Mr. Sivokonenko said he had put up no campaign advertising because he lacked funds for it. A deputy speaker of the Parliament of Novorossia, Aleksandr Kofman, was also on the ballot but ran a low-profile campaign. No candidates ran in open opposition to the current rebel leadership. The overriding goal of the election, Mr. Sivokonenko said, was to boost the legitimacy of the separatists’ state. “By the end of the day, the Donetsk People’s Republic will have a new status,” he said. “The election confirms our status as a state.”
Posters and billboards put up by the rebel central election commission echoed this sentiment. “When Ukraine died in our hearts, the Donetsk People’s Republic was born,” one poster at a polling station said. It presented the advantages of the elections as allowing the rebel state to “retain taxes and pay pensions,” guaranteeing the right to speak Russian and opening the Russian market for Donetsk-area exports.
The speaker of the Donetsk Supreme Soviet, Boris O. Litvinov, said in an interview there were only “very, very small differences” between the candidates running, but the election was necessary. “Nobody will speak with revolutionaries these days,” he said. “That’s just the way of the world. We need a democratic state.”

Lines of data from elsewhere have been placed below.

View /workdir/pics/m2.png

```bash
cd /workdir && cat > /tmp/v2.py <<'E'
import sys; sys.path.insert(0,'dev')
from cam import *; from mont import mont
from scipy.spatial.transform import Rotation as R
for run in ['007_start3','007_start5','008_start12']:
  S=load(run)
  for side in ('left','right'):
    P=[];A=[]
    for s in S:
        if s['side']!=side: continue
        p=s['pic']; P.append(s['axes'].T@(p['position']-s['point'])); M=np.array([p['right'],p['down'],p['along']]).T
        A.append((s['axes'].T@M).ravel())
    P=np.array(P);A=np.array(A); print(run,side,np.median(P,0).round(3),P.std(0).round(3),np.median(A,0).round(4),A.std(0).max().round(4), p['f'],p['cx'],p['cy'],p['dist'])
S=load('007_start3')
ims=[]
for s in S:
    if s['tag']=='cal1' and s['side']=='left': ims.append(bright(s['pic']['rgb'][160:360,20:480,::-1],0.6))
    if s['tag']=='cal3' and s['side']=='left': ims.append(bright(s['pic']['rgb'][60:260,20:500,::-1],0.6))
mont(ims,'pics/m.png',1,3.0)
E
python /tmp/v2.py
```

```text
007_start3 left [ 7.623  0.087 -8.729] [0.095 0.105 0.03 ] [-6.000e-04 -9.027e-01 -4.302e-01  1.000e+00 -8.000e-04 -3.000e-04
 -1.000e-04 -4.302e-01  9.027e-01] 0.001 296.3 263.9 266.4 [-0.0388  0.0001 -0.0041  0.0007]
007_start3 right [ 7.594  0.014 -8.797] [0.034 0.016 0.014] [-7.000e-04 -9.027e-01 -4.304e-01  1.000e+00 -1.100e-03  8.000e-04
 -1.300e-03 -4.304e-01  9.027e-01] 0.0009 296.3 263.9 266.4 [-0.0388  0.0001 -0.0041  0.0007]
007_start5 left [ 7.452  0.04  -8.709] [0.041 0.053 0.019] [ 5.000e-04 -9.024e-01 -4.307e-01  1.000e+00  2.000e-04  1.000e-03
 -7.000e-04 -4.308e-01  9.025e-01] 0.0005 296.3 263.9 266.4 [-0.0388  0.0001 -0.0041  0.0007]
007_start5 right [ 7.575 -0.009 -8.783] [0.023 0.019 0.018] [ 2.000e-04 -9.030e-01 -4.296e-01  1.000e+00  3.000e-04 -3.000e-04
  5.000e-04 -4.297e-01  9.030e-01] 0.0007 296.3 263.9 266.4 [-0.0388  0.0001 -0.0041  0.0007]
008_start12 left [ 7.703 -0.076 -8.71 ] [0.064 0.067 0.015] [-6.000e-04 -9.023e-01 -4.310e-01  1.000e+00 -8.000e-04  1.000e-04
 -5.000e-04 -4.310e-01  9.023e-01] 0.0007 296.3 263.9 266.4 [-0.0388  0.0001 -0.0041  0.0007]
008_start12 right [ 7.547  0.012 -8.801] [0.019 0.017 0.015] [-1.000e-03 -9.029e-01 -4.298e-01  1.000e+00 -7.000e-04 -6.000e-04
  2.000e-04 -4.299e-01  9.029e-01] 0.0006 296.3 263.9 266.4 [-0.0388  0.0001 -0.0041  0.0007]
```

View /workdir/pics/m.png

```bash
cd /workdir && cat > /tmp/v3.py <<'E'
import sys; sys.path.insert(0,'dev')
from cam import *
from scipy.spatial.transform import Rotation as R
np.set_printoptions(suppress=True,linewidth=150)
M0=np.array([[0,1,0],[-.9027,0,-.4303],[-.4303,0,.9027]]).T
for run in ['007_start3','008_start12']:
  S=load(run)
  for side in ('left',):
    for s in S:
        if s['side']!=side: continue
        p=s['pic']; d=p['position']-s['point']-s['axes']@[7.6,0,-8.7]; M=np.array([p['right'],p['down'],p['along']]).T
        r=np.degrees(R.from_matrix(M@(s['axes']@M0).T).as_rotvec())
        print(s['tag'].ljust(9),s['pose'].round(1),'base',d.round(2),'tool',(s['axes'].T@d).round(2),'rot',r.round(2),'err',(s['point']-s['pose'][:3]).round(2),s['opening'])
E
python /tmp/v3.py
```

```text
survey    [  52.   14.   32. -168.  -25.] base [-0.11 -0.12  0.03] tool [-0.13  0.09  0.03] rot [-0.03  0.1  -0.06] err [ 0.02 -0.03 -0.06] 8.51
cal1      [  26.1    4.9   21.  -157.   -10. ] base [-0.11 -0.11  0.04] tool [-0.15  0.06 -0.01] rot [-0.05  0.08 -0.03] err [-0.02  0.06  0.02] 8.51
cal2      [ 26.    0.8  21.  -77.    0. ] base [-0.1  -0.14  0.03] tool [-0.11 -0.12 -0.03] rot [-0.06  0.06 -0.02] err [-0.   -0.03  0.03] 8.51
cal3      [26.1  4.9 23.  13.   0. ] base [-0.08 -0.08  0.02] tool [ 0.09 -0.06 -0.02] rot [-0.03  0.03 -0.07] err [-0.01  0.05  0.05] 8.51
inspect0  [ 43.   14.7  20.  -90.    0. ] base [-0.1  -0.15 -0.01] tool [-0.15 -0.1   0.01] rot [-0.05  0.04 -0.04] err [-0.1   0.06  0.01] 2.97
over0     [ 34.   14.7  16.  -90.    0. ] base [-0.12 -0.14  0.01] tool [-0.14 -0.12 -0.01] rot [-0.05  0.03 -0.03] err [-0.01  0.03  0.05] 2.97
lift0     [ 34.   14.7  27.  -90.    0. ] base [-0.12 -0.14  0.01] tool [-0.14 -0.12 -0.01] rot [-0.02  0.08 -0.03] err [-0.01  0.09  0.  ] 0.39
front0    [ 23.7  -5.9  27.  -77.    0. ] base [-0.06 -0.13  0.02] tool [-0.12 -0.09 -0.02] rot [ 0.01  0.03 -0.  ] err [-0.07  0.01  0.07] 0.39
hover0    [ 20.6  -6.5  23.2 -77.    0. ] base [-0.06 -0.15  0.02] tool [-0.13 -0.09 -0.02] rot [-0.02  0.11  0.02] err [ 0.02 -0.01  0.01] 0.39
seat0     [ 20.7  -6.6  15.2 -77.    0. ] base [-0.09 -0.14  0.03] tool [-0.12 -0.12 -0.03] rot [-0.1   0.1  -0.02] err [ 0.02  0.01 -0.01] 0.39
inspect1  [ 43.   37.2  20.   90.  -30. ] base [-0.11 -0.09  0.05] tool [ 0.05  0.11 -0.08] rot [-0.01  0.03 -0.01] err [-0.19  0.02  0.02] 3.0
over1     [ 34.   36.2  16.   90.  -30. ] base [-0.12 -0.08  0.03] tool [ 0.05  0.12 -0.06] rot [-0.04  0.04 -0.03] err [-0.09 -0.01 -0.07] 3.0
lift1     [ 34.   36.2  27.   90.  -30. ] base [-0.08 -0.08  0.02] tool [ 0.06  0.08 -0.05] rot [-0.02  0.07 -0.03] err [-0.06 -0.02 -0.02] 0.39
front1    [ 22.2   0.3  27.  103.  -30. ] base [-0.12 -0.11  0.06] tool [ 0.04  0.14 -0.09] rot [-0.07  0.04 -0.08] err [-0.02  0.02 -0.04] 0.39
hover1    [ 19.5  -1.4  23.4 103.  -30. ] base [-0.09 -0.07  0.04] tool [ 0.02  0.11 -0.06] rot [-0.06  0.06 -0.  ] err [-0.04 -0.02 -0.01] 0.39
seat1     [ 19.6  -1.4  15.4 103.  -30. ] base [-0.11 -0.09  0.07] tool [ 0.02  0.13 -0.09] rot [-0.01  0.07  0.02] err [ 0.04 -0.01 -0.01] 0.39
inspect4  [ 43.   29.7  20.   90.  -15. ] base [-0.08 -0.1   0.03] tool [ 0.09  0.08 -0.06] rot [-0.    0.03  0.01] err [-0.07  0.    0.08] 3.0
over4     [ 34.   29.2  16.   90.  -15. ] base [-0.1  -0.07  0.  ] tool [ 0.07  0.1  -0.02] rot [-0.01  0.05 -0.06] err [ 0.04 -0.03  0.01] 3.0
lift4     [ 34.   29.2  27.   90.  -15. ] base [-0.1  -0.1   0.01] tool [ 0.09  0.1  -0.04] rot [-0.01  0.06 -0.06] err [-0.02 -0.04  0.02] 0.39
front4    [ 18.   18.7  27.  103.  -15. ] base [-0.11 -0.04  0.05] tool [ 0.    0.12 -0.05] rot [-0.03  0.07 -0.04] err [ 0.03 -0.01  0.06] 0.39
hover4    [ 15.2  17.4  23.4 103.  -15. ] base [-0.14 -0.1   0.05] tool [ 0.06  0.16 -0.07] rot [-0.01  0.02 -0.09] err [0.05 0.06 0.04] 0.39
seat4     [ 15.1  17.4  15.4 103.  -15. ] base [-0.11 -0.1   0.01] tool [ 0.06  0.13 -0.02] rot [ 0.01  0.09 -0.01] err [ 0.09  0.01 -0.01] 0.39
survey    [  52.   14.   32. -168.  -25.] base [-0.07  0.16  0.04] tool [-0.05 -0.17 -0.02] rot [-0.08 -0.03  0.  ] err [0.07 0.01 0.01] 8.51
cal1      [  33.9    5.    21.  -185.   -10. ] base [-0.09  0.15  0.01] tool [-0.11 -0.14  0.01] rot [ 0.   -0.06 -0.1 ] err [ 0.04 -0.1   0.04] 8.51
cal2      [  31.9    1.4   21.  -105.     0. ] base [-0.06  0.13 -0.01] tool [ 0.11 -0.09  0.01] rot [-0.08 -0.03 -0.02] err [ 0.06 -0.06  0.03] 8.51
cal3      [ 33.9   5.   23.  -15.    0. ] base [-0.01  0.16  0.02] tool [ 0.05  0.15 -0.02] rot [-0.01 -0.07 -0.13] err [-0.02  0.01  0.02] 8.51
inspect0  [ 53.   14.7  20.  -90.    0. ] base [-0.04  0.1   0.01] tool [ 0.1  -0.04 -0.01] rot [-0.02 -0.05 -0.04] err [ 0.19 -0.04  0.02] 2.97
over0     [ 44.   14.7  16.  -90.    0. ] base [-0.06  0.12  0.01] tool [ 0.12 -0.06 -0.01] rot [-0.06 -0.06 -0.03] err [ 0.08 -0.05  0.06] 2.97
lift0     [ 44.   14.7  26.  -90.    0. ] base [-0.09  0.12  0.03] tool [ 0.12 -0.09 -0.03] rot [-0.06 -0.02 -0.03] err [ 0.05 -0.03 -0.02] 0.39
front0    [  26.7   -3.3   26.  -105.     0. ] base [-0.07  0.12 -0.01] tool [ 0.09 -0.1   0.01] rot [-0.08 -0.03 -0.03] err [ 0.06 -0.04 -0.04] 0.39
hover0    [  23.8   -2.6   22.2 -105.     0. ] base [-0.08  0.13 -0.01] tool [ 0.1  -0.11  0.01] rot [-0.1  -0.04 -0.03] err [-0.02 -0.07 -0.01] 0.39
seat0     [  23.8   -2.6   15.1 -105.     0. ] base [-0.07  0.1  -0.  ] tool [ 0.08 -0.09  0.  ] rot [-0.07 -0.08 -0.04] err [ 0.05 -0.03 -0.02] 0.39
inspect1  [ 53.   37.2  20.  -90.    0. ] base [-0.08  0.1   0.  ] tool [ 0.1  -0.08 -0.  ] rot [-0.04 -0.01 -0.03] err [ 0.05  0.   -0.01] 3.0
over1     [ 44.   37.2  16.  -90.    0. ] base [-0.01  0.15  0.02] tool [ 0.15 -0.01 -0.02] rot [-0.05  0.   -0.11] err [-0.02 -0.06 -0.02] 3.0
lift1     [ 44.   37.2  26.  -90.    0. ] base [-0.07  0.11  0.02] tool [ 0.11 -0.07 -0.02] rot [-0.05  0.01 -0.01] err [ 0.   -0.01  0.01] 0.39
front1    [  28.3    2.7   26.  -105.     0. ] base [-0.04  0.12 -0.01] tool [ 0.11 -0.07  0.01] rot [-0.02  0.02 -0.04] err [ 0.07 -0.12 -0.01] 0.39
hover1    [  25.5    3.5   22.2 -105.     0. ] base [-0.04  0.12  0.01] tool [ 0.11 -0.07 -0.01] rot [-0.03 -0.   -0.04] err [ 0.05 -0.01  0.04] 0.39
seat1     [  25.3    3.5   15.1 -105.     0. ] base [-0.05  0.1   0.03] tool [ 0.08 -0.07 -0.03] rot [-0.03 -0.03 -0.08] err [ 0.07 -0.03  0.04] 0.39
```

Several voters said the election would compel Kiev to negotiate with separatists and end the war. “Now we will have a leader who can cooperate with other leaders,” Tatyana Buncherenko, 41, a railroad employee, said. “I will vote for Zakharchenko,” she said.
“We will have a beautiful future,” Larisa Petrenko, a doctor, said at one polling station where Russian music was playing. “Our stipends and pensions will be paid and the factories will work. We will have a leader who can negotiate.”
Long lines formed at polling stations in Donetsk. No voter lists existed, raising the risk of duplicate voting. The Donetsk People’s Republic accepted ballots sent by email if voters attached a scanned copy of a passport.
Aleksandr A. Prokhanov, the editor in chief of the Russian nationalist newspaper Zavtra, who has advised separatist field commanders including Mr. Zakharchenko on ideological questions, said in an interview over the weekend that the Donetsk People’s Republic would not be bound by rigid Western ideas of democracy.
“There are elections when you choose between A and B, and then there are the more difficult ones when you choose between A and A,” he said. “You are a liberal, so you do not understand this. In the Russian consciousness, you can choose between A and A and A, and choosing between an infinite number of A’s is true freedom.”